The single most common MBTI experience: two tests, two results. Here's how to actually figure out which is closer to your type.

By The Editors4 min read

First, accept that the test isn't the truth

The MBTI tests measure your self-reported preferences on four dichotomies, which is a weaker signal than the cognitive function stack the type is supposed to describe. Two tests giving you different results doesn't mean the framework is broken or that you're an unusual case. It usually means you're close to the middle on one or two of the letters, and small differences in how the questions are phrased flipped your result.

This is normal. Roughly half of MBTI test-takers will get a different four-letter type on retest within months. That fact alone should change how you think about "your type."

A four-step approach

1. Identify which letters disagreed

If one test said INTJ and another said INTP, the disagreement is on J/P — which is the dichotomy with the weakest test-retest reliability across most studies. If one test said INTJ and another said ENFJ, that's three letters disagreeing, which suggests you're more uncertain about your type overall.

2. Read the cognitive function stacks for both candidates

Don't read the trait descriptions; read the function stacks. INTJ leads with Ni-Te; INTP leads with Ti-Ne. These are genuinely different internal experiences. INTJ thinks in pattern-compressed convictions and organizes the world to fit them; INTP thinks in internal-consistency checks and is willing to refine a model indefinitely.

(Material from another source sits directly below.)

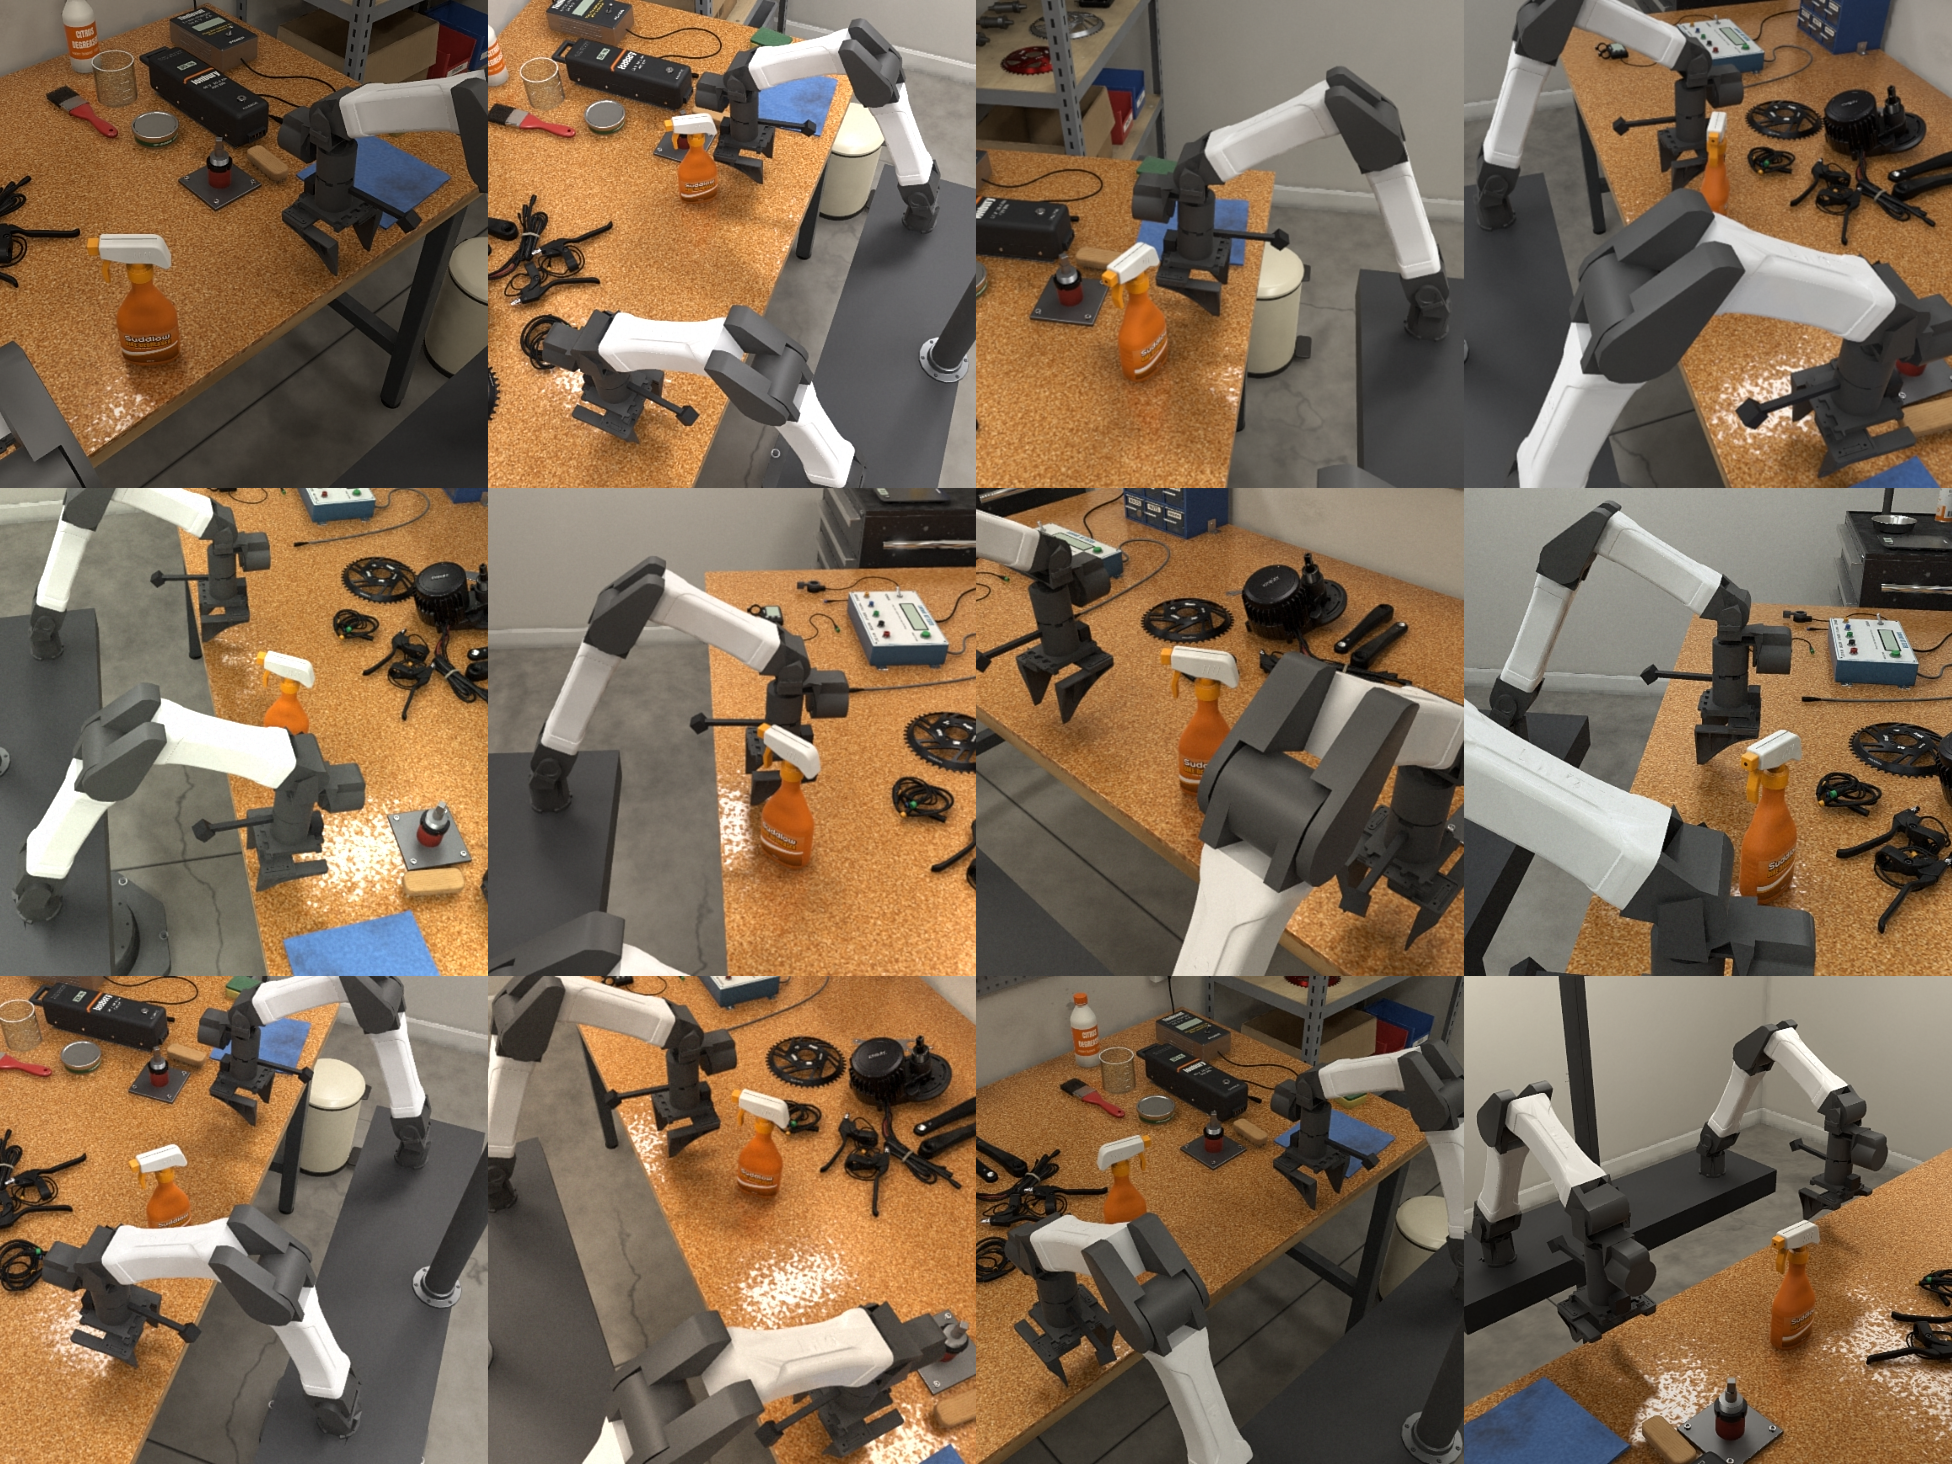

Which one of those is closer to how your mind actually works when no one's watching?

3. Ask people who know you well

The four-letter code captures external preferences as much as internal experience. People who know you well — partners, longtime friends, family — often have an unusually clear read on which patterns are actually you. Their answer doesn't override yours, but it's a useful triangulation point.

4. Hold the result loosely

If after all of this you're still genuinely torn between two adjacent types, you may just be close to the line on that dichotomy. That's a real fact about you, not a failure to figure yourself out. Read both type profiles. Take what's useful. Don't pretend to a certainty the data doesn't support.

A note on online tests

The quality of online MBTI-style tests varies enormously. Some are well-constructed instruments based on the published Myers-Briggs research; many are repackaged Big Five tests with the labels swapped; some are essentially entertainment products. If you've only taken the popular free tests, your two-test disagreement may partly reflect that the two tests were measuring slightly different things to begin with.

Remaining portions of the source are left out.